Helaas moeten we allereerst concluderen dat de oudedagsvoorziening van de deelnemers in het ABP, die verplicht zijn maandelijks aan het fonds af te dragen of gepensioneerd zijn, gekaapt is door een heilloze coalitie van vakbonden en werkgevers. Zij beslissen over de premies, zij beslissen over hoe uw kostbare centjes op ondoorzichtige wijze belegd worden, zij beslissen over uw indexatie. U heeft daar helemaal niets over te zeggen. En dat wil het ABP bestuur graag zo houden. Tot elke prijs. Alles gebeurt immers op uw kosten, en niets werkt zo verslavend als macht. Zeker als er nog een mooi salaris bij hoort ook.
Vergeleken met de andere grote Nederlandse pensioenfondsen presteert het ABP zeer matig, met een gênante plek in de achterhoede. Bij Kassa op 7 november 2009 heeft u kunnen zien wat de herstelplannen van het ABP met name voor gepensioneerden betekenen. Hoewel onze berekeningen ruim voor de uitzending aan het ABP zijn toegestuurd en het ABP heeft aangegeven dat onze becijfering correct is, verscheen toch vice-voorzitter Xander den Uyl op de buis om het volk te melden dat de berekeningen van het zwartste scenario uitgingen en dat men het als ABP fantastisch deed. Laten we nog maar eens benadrukken dat het om de eigen cijfers van het ABP ging die als uitgangspunt gebruikt zijn. De oogkleppen van de macht, het negeren van de feiten, het misleiden van de kijkers. Maar wie gelooft tegenwoordig de ABP bestuurders nog?

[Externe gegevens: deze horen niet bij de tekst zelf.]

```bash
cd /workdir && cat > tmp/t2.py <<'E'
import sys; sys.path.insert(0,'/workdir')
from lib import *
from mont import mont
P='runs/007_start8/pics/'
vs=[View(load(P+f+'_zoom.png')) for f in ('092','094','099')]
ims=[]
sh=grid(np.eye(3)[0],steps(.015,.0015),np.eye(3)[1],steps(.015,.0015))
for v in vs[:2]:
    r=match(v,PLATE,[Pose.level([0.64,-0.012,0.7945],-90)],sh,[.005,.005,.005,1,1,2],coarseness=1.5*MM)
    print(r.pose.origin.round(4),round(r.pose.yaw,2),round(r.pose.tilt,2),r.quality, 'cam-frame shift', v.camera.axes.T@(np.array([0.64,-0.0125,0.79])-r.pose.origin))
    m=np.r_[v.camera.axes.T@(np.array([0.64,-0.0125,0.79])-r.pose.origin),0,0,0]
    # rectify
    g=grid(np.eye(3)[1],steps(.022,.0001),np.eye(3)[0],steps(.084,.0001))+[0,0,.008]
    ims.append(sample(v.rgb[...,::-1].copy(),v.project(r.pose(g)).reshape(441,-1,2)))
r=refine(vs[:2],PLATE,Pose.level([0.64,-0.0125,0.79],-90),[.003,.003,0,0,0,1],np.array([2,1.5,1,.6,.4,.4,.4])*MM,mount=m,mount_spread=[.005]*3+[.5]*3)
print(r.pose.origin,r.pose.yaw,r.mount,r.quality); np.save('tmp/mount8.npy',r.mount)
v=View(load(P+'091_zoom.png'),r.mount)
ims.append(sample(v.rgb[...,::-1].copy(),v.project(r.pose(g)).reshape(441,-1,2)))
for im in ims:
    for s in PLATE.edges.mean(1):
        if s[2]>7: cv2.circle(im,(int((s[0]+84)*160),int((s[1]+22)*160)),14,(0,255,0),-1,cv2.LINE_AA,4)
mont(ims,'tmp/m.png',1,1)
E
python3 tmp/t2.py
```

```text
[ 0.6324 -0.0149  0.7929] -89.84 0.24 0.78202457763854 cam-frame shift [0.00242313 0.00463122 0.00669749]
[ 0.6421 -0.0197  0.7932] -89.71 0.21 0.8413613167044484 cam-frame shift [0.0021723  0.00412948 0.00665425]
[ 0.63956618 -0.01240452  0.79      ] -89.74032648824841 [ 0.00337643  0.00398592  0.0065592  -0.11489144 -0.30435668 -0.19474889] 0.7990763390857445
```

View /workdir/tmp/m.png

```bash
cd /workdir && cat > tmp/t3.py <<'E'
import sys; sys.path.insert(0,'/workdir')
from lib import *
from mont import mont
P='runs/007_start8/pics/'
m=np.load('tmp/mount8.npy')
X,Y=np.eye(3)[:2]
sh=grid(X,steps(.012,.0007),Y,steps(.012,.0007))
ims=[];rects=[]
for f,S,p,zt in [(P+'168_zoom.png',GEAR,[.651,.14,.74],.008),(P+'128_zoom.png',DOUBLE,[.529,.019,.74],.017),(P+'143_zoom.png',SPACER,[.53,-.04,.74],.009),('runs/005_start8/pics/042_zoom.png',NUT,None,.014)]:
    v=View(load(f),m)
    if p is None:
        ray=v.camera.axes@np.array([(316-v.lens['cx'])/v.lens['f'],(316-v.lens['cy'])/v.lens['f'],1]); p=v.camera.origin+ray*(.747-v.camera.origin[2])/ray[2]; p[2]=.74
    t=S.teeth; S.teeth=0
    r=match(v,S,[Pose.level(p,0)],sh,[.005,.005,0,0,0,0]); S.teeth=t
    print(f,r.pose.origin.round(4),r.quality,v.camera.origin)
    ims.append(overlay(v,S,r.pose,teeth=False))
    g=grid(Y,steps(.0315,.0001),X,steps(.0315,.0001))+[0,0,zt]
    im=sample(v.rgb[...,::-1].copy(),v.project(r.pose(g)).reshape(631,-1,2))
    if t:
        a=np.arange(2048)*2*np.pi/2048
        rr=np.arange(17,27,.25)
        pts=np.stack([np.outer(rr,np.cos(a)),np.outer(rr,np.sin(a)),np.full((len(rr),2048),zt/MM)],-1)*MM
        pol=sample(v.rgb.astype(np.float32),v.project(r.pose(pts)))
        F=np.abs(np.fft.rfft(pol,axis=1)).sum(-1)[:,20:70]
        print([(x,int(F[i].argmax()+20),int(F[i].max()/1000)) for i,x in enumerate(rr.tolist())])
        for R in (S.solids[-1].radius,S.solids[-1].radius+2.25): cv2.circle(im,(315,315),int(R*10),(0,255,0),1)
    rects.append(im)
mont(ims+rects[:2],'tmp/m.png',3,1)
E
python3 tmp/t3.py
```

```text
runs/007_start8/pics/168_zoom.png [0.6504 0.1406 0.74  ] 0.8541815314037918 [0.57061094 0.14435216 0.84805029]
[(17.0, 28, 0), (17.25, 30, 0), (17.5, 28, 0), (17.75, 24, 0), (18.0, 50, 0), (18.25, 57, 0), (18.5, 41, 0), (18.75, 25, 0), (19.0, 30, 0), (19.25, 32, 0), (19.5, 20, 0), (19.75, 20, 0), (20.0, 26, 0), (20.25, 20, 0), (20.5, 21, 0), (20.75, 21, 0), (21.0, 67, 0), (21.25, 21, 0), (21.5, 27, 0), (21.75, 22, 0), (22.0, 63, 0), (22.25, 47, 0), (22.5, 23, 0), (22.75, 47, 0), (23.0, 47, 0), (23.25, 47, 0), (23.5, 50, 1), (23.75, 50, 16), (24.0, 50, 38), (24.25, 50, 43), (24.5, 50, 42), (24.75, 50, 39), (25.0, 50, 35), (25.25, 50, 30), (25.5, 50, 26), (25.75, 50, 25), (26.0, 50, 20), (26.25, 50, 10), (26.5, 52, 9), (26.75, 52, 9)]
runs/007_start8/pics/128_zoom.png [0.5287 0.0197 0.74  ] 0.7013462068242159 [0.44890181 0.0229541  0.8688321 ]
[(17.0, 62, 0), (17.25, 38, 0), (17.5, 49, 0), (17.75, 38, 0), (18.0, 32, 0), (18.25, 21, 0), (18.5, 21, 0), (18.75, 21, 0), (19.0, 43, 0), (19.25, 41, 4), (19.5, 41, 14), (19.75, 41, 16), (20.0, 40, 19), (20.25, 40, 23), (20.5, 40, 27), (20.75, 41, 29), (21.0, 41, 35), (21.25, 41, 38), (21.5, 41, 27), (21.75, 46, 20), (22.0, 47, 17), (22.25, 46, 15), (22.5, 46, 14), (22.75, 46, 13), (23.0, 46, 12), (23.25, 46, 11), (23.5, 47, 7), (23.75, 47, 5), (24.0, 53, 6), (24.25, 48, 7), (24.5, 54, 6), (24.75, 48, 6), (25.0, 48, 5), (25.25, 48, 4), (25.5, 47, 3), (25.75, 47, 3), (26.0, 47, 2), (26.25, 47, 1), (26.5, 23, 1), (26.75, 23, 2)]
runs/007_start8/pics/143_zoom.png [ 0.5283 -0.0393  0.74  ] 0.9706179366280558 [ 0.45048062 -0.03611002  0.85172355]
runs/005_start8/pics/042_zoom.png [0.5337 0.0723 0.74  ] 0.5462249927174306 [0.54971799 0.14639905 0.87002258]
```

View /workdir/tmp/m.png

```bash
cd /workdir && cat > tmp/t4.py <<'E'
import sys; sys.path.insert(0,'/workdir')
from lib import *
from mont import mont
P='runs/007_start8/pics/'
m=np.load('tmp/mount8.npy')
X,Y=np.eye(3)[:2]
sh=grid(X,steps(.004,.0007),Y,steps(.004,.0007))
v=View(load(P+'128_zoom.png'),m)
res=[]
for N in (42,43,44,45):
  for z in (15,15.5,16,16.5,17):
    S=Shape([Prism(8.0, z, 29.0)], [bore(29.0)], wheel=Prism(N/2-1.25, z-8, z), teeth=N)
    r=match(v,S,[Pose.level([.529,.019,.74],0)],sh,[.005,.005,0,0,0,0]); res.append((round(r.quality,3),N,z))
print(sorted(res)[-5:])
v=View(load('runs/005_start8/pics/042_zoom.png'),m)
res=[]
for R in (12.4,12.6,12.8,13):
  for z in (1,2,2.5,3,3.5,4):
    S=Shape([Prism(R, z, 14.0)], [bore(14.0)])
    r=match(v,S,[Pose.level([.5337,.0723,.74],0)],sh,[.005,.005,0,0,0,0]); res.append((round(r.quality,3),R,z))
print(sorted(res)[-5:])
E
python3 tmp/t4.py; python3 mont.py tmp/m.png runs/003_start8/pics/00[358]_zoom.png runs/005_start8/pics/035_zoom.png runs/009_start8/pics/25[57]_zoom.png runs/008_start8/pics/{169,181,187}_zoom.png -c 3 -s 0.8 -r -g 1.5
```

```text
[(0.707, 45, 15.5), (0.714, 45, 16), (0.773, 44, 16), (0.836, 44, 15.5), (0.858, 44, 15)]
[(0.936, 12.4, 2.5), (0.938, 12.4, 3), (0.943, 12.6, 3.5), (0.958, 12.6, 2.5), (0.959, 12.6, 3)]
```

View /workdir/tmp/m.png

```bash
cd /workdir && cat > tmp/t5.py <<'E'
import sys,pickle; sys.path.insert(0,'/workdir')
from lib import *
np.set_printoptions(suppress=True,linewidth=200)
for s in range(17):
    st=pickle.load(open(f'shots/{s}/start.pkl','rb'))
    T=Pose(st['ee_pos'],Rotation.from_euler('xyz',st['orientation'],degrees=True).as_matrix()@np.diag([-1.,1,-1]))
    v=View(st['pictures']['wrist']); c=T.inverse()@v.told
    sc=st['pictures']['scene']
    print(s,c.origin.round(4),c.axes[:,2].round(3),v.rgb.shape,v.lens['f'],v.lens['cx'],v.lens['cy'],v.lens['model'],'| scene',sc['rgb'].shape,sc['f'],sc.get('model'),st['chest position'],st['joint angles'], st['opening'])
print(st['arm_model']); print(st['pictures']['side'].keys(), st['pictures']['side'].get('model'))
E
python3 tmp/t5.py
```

De bestuurscultuur bij het ABP is er één uit een voorbije periode. Bestuursleden worden niet gekozen, maar op uiterst ondoorzichtige wijze naar voren geschoven waarbij relevante capaciteiten, als ze al aanwezig zijn, op effectieve wijze verborgen worden gehouden. Het gaat om parttime bestuurders die naar de maatstaven van de gemiddelde werkende of gepensioneerde excessief betaald worden. Een anachronisme van de eerste orde, dat alleen via een keiharde publicitaire campagne aangepakt en veranderd kan worden. Want geloof maar niet dat het ABP bestuur ooit vrijwillig zijn riante machtspositie ter discussie zal stellen.
Over die bestuurssamenstelling valt op zichzelf al veel te zeggen. Het old-boys-network etaleert hier ten overvloede dat het hebben van kennissen veel belangrijker is dan kennis. Brinkman, Borghouts, Nijpels, Borghouts opnieuw….Maar gelukkig worden nu toch in de Tweede Kamer de juiste vragen gesteld en door een meerderheid de juiste conclusies getrokken. Eindelijk ligt dit soort figuren nu onder vuur. Je zou haast gaan terugverlangen naar de klassieke dorpse aanpak waarbij dit soort lieden overgoten met pek en veren over de gemeentegrens wordt gezet. De woede onder gepensioneerden is er groot genoeg voor.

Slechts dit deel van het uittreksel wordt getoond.